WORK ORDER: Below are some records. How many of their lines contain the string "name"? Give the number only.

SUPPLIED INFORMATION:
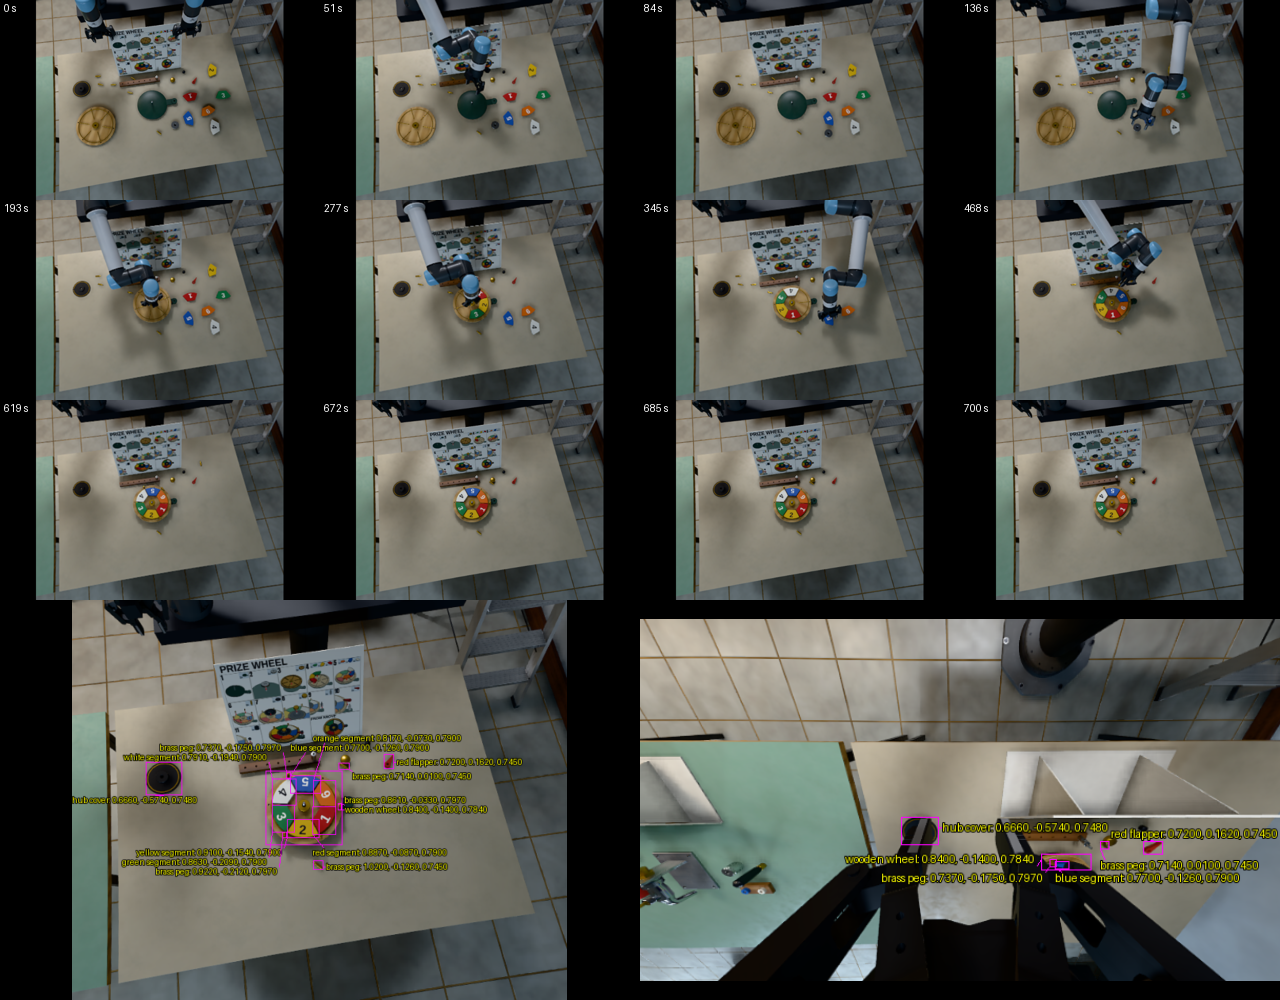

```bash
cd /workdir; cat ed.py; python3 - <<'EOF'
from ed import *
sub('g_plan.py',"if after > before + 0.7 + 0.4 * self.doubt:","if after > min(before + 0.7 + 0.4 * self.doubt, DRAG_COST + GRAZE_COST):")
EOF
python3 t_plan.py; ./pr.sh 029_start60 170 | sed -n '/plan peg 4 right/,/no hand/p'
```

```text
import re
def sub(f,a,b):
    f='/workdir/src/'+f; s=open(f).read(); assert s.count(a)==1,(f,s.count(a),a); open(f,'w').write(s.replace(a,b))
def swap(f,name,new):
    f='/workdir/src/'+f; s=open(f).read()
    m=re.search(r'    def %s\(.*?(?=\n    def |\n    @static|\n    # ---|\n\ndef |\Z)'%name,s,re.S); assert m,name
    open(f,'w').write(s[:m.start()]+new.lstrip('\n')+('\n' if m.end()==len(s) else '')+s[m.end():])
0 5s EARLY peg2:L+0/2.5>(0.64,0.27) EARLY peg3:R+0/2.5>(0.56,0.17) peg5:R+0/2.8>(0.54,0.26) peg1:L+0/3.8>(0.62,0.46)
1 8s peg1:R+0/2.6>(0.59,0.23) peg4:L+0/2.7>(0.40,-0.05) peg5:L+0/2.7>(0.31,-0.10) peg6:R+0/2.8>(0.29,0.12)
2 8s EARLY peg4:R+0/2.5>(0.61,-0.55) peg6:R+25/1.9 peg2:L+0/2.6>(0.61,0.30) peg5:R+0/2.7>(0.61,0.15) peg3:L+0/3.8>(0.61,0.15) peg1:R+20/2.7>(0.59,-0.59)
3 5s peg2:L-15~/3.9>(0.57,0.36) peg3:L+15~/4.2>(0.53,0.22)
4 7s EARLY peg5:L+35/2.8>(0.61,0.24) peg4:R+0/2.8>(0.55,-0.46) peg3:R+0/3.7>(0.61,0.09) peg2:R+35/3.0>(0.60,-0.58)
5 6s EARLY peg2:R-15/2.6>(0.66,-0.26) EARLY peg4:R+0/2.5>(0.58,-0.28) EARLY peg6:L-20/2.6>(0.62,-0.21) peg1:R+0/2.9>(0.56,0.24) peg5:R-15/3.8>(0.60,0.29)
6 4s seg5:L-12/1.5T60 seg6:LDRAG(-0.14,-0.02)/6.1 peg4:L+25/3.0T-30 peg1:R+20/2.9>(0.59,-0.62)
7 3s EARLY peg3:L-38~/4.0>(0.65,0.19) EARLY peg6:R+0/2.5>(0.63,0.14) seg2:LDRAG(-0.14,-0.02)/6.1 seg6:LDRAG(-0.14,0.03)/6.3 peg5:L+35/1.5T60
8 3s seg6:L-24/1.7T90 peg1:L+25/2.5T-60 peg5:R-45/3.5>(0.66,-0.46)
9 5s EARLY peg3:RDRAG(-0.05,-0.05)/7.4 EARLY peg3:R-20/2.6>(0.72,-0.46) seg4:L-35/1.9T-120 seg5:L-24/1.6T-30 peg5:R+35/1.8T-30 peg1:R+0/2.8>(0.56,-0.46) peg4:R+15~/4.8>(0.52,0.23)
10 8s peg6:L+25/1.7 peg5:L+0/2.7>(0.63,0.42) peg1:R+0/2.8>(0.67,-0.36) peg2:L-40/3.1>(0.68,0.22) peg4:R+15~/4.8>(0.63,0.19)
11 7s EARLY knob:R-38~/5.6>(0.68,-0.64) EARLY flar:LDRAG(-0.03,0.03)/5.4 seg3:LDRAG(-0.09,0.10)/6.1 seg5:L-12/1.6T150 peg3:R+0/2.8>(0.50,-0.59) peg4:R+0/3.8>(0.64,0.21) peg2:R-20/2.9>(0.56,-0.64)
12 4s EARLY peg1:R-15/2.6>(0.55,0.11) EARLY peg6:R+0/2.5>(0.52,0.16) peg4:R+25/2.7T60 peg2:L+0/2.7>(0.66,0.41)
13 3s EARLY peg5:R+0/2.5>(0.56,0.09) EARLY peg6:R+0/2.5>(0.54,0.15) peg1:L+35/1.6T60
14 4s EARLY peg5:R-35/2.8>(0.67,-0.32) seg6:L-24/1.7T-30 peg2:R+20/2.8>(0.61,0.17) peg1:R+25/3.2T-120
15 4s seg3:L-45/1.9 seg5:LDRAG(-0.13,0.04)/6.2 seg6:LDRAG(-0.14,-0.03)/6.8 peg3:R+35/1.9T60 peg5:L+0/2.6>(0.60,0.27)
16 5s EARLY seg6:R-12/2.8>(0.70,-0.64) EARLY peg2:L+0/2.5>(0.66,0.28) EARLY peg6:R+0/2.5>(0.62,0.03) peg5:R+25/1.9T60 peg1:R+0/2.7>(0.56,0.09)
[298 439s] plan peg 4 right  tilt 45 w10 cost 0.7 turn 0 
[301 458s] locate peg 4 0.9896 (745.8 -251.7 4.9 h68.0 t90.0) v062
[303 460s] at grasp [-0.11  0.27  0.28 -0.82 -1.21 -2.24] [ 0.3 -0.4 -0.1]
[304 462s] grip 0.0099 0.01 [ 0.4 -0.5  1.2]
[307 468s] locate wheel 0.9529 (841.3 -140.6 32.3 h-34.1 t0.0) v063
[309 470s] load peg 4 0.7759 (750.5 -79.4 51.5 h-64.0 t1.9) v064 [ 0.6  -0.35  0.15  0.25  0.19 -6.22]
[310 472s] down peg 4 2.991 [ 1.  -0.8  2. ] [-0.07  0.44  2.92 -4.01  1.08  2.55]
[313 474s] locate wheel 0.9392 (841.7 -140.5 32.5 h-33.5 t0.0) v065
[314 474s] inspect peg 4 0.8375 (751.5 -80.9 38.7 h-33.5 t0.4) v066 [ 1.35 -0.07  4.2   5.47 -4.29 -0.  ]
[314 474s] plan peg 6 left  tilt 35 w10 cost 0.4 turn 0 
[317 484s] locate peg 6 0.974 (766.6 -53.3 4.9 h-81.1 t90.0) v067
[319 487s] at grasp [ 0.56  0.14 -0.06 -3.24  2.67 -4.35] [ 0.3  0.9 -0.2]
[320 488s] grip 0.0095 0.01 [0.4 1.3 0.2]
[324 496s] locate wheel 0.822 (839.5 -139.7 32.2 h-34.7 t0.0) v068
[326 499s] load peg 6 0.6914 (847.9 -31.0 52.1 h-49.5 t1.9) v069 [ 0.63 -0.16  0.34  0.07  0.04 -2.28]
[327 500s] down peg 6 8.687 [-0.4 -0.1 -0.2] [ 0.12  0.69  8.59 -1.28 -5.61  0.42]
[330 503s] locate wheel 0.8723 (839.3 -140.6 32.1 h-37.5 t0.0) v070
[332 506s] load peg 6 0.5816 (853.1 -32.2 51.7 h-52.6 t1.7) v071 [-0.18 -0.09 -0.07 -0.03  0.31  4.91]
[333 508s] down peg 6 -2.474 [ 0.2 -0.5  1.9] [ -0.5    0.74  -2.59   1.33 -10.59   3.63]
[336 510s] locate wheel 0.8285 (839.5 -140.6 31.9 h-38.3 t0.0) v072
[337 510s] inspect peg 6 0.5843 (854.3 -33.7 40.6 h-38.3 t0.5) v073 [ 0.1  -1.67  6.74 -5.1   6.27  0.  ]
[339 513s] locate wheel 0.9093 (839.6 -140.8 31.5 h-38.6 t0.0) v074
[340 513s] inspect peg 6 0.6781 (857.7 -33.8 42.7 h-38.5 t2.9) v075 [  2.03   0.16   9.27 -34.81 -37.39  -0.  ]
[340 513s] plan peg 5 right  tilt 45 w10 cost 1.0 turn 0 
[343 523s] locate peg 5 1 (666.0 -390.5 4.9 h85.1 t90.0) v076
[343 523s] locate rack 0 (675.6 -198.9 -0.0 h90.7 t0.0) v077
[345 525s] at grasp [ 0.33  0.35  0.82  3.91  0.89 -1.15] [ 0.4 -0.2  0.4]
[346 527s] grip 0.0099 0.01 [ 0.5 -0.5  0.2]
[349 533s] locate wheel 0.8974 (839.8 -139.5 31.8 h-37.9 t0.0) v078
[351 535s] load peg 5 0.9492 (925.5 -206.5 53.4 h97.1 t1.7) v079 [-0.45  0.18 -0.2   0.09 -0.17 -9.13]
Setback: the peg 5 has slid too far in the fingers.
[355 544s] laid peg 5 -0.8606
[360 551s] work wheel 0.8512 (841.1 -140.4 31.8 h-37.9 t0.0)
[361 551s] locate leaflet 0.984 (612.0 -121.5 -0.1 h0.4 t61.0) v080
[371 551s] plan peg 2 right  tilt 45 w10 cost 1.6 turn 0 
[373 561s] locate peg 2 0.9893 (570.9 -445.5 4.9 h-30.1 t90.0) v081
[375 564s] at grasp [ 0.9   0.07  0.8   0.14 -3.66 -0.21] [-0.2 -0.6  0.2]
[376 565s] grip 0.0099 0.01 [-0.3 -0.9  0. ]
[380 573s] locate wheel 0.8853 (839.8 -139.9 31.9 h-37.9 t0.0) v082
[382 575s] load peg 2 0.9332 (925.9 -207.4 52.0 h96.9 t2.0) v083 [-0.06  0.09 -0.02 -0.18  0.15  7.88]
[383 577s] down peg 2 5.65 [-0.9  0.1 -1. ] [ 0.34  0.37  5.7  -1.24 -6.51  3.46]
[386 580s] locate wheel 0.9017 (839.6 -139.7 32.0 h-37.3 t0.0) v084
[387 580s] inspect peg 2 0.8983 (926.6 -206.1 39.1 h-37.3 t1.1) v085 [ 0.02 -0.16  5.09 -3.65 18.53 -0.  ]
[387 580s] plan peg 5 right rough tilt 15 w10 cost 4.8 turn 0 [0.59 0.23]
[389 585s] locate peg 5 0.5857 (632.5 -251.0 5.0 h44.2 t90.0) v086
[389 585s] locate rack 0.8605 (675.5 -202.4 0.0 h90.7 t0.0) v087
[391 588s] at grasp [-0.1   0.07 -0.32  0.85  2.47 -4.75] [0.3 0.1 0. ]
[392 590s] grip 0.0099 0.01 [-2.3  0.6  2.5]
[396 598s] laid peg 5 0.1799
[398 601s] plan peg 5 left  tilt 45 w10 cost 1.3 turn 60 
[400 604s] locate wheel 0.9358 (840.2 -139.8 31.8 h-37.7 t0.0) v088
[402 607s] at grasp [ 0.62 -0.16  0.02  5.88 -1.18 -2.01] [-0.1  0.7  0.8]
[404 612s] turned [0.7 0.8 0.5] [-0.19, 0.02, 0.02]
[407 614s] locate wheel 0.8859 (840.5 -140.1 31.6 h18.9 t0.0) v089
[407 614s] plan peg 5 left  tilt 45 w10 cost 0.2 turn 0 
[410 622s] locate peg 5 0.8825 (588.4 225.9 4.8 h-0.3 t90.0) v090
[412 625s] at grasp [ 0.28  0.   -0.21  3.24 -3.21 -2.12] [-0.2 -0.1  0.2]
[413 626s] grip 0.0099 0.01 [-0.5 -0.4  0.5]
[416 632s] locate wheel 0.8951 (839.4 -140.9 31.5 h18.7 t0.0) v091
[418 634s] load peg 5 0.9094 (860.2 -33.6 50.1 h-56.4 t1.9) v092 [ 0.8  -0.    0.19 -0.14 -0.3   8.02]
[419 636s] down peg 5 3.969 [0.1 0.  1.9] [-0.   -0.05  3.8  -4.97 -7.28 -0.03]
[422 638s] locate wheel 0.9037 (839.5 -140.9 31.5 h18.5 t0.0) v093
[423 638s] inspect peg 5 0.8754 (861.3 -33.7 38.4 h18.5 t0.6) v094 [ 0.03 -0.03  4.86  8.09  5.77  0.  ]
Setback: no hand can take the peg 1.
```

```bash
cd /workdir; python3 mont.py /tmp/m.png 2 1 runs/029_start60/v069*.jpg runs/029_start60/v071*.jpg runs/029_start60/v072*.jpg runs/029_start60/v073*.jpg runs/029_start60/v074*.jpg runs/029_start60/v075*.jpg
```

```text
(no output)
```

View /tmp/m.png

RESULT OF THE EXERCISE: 2